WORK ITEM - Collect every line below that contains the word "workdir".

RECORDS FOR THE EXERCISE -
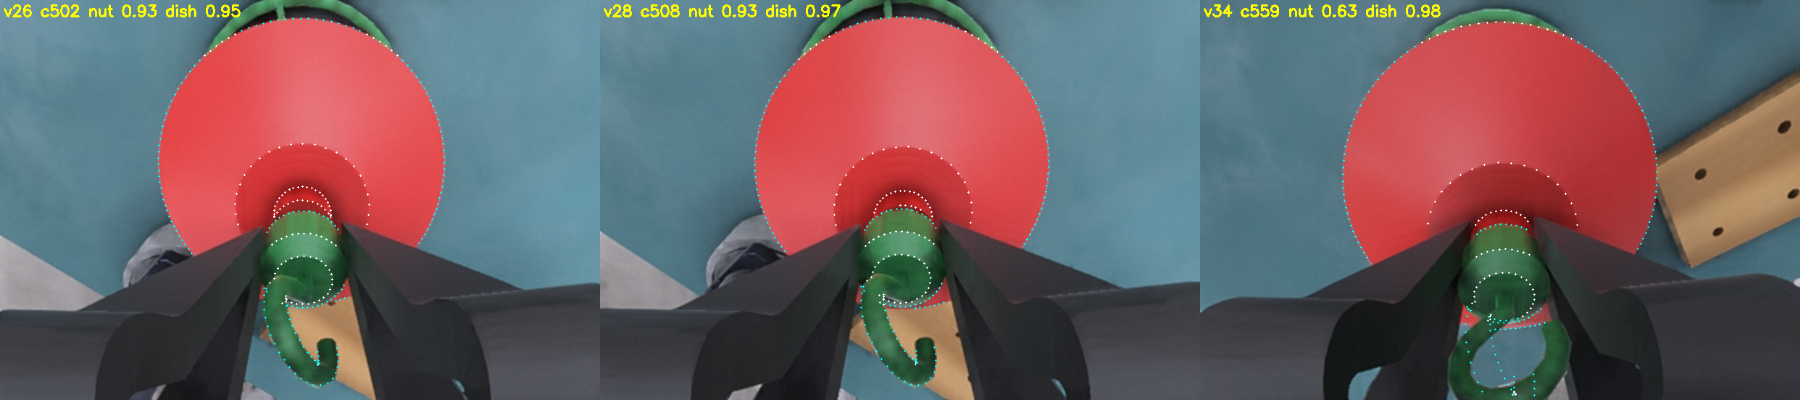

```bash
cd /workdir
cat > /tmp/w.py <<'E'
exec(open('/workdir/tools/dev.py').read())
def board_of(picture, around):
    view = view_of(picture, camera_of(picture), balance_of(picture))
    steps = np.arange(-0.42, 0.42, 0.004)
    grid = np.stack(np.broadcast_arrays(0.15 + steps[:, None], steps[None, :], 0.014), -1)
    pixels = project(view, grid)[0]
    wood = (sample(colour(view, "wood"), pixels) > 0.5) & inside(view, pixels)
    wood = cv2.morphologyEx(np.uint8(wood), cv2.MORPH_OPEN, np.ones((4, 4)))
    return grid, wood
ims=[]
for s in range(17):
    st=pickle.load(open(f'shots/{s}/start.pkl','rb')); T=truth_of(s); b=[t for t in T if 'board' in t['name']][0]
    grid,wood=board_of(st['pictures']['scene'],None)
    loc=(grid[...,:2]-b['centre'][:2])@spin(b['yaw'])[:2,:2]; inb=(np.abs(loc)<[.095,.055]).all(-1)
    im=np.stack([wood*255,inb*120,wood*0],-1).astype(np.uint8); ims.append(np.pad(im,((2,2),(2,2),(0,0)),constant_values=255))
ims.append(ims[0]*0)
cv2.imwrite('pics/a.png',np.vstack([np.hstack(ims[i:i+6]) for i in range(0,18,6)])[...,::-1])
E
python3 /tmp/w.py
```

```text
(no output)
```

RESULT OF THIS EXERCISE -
cd /workdir
exec(open('/workdir/tools/dev.py').read())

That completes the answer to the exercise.